Лицо Быка, узкое, страшно обветренное и в оспинах, мило улыбалось всему на свете красивому: легкой барышне, идущей по Новочеркасску, главнокомандующему Деникину, гарцующему при параде перед фронтом солдат, восходящему над просыпающейся станицей солнцу.
Бык страстен был в политике и философских измышлениях. И хотя на такое смотрело косо большинство офицеров, Бык был еще и страстным патриотом и, исключая свои антипатии к высшему обществу павшей Империи, беспредельно уважал офицерство и Государя. До войны, наивным гимназистом, он хотел поступить на философский факультет Императорского Петроградского университета, но поступил, вместо того, в школу прапорщиков. Безудержной была его борьба, поскольку наивности и простоты своей он не растерял — он хотел освободить Петроград, дабы спокойно там выучиться по окончанию войны. Можно было судить, что в политике Бык совсем не разбирался. В его беспокойных речах смешивались ницшеанские мысли о сверхчеловеке (к которому он тут же приравнял офицера-добровольца), марксистской экономике (которую он понимал, как нахождение фабрики в собственности офицерства) и безудержный лоялизм (он был готов присягнуть любой русской власти, если бы посчитал ее русской). При этом он, кажется, был крайним монархистом, но поддерживал «свободоизъявление» и независимость украинцев и казаков. Разумеется, как русской автономии. Слова Быка не воспринимали всерьез, над ним потешались, но его любили — странно было не слышать его беспокойной речи обо всех на свете течениях, когда Александр Ильич отчего-то не бывал в роте. Лишь капитан Мартев иногда ворчал.
Третий был офицер угрюмый, израненный и ослепший на один глаз.
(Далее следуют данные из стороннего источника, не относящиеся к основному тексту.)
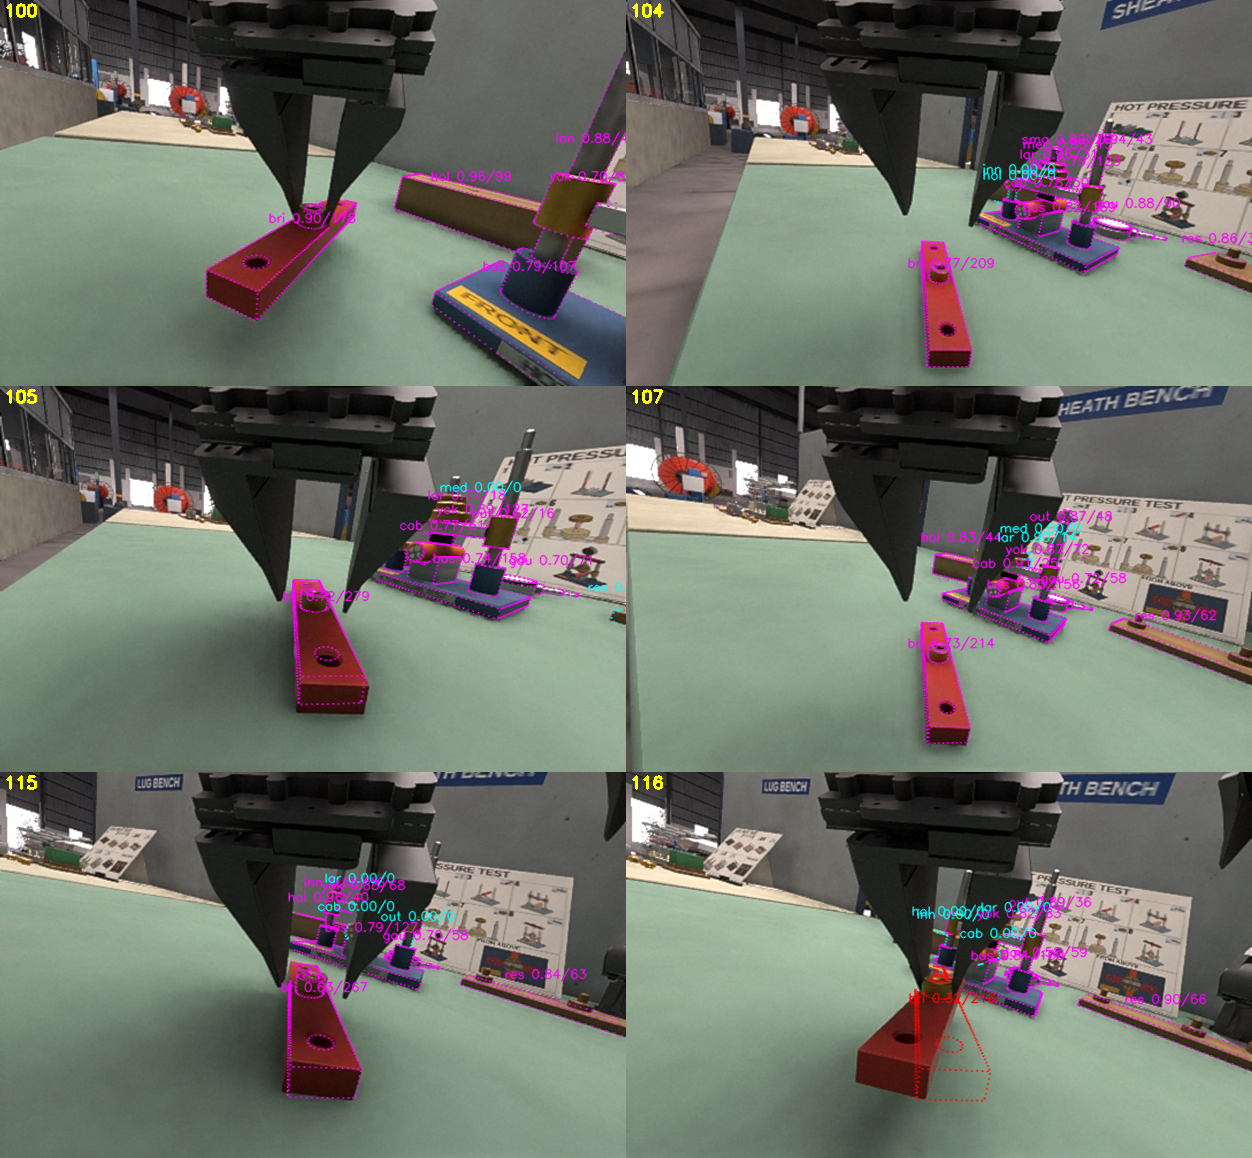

Повязки он не носил и пугал левым бельмом сестер милосердия при обозе, пусть он и был человек добрый и несчастный. Имя ему — Борис Иванович Михайлов. Чин ему — поручик. Михайловых во всей Добровольческой армии, наверное, было десятки — но «слепой Михайлов», как его прозвали за глаза, был один.
— Пойдите, господин подпоручик, прошу вас, — говорят иной раз, — передайте дроздовцу поручику Михайлову два рубля. Я был должен ему.
— Это какому Михайлову, господин капитан? Слепому Михайлову?
— Точно, точно так, слепому, — переходит на шепот капитан. — Только вы, милый друг, потише, услышат же…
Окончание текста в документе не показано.